The enjoyment of the moment didn't last long, though. "I know what you're about to say. Reckless endangerment. Too big a risk. Poor decision-making." She had run through it all in the cool-down after the battle. The euphoria of victory giving way to the sobering realisation of everything that had happened. It was damn near always the way.

“If you know I’m going to say it then I don’t actually need to say it,” Alexander said. “You’re not some junior officer or a snot-nosed cadet that might benefit from a stern talking-to. You’re experienced. Which means you should know better. You know the risks better than anyone. You did something beyond dangerous. But you accomplished the mission with no casualties to your team. So I’ll ask you plainly: was the outcome worth the risk?”

The question hung there, between them. Worth the risk. Her eyes slid out of focus. She had lost a home twice - Yarrick, Earth. She couldn't have just sat on the freighter, and watched the Chimera go up. "You-" she meant the ship, right? "-were being tag-teamed by a squadron of pirate ships. We had to find some way to take some heat off. It was a collossal risk." She stared at his ear, unable to fully meet his gaze. "To help keep my home intact? To help keep all of you alive? I'd take a lot of risks,"
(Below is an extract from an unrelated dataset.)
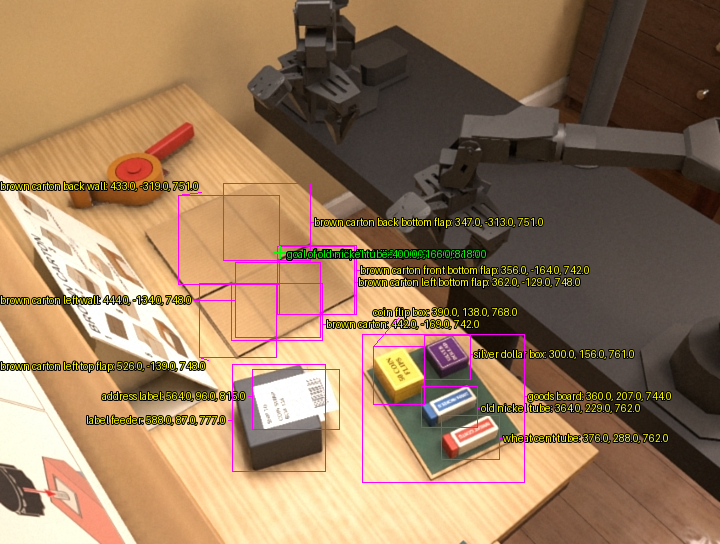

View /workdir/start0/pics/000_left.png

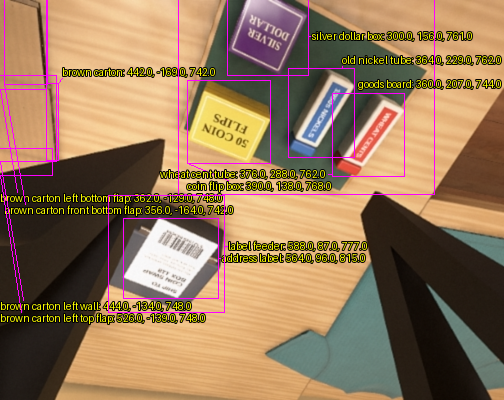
She thought back to the jump. Those few seconds of being in space, seeing it beneath her. The vast emptiness. It had been stupid. Yet, it had been their only option. Right? "Was it worth that risk?" She looked at him then, into his eyes. For a couple of seconds, Nat felt her shieds drop. "I don't know." It was said as barely a whisper.

The silence between them was deafening, but there was nothing to say. Nothing he could do except stand at her side.

Present.

Then the moment passed, and they could continue.

“I relieve you, Captain,” he said, finally breaking the quiet. “Get your people home, Nat. And report to sickbay. All of you, yourself included. And when—”

He stopped mid-sentence as his words were lost to him.

Sickbay. He was ordering her to sickbay. Not the Brig. Her eyes closed for a space of a couple of heartbeats. Sure, Sickbay felt like she was being grounded, but it beat the absolute fuck out of the alternative.

His half sentence hung there, but when he never finished it, Nat pulled herself to attention. "I am relieved." The layers of meaning were not lost on her. Nat faught a smile. It wasn't really the time.

The urge to hug him rose up from somewhere. Emotion. Adrenaline come-down. It was those things she chalked it up to. Yet the urge was still there. Before it overwhelmed her, Nat gave a nod, and turned from the Commander, tapping her commbadge. "Markova to Marines. Assemble for transport. We're going home."

"Dismissed," he told her, as he returned to the bridge and let her return to the Chimera. They would need to talk again. There was more to say, but there would be time for that later. After the work was done.

"Sir," reported one of his bridge team," Shuttlecraft Two has just landed. Team two is on its way to engineering."

"Have them get to work on restoring the warp drive," he replied. "Alert me when we can jump. And let me know when the Marine team has departed so we can get shields up."